抗IL-5抗体(メポリズマブ製剤 商品名:ヌーカラ®)

ぜん息を重症化させるひとつの要因として、血液中の「好酸球」が関係しています。好酸球の働きを活性化させるのが、IL-5(インターロイキン-ファイブ)という物質です。
抗IL-5抗体には、IL-5の働きを抑えて、炎症を引き起こす好酸球を減らす作用があります。気道に集まる好酸球が減少することで、ぜん息の症状が改善し発作を減らすことにつながります。
血液中の好酸球数が多い方が効果が高いため、過去1年以内に好酸球数が300/μl以上のことがあった、もしくは、現在150/μl以上の場合に注射がすすめられています。

方法:
4週間に1回、抗IL-5抗体製剤を皮下に注射します。
    • 図 抗IL-5抗体投与前の状態では、IL-5が好酸球と結合
    • 好酸球の働きを活性化
    • 炎症
    • ぜん息の重症化
    • 抗IL-5抗体を投与すると・・・
    • 図 抗IL-5抗体が、IL-5の働きを抑える
    • 好酸球を減らす
    • 炎症を抑える

抗IL-5受容体抗体(ベンラリズマブ製剤 商品名:ファセンラ®)

好酸球を活性化させるIL-5が、好酸球の表面にあるIL-5受容体にくっつくのを妨げる薬です。さらに、ADCC活性(抗体依存性細胞傷害)で直接好酸球を除去します。これによって、ぜん息の症状を改善させて発作を減らします。
血液中の好酸球が高いほうが効果が高いとされています。

方法:
初回、4週後、8週後に皮下に注射し、以降、8週間隔で皮下に注射します。

気管支サーモプラスティ(BT:Bronchial thermoplasty)

複数のぜん息治療薬を使用しても症状が改善しない、18歳以上の重症ぜん息患者さんを対象とした、手術による非薬物療法です。
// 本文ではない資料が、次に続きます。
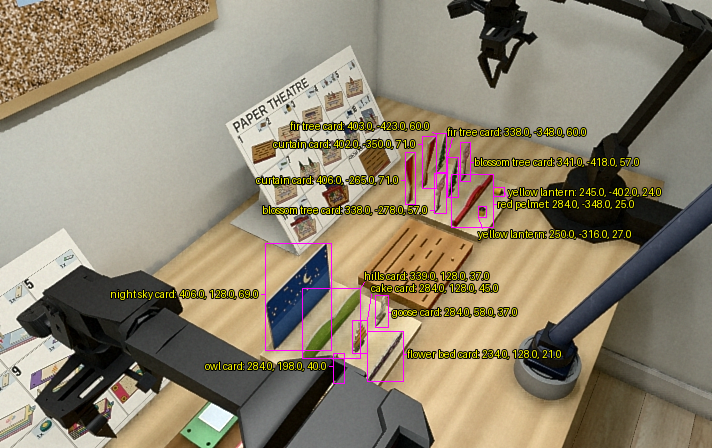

麻酔をして気管支の中に内視鏡を入れ、先端に付いた電極で気管支の内側を65度に温めます。気管支を温めることで筋肉が薄くなり、気管支がせまくなりにくくなります。その結果、ぜん息の症状が改善し、発作や救急外来受診の回数が減少するとされています。

方法:
合計3回の治療を、3週間以上の間隔をあけて行います。毎回、入院での治療になります。
【補足】
  • いずれの治療法も、医療費が高額になります。医療費控除や高額療養費制度などを利用することで、自己負担額を減らすことができます。
  • 新しい治療法であるため、治療をする期間や、長期の有効性、安全性に関してはまだデータが不十分です。医師とよく相談して治療に臨みましょう。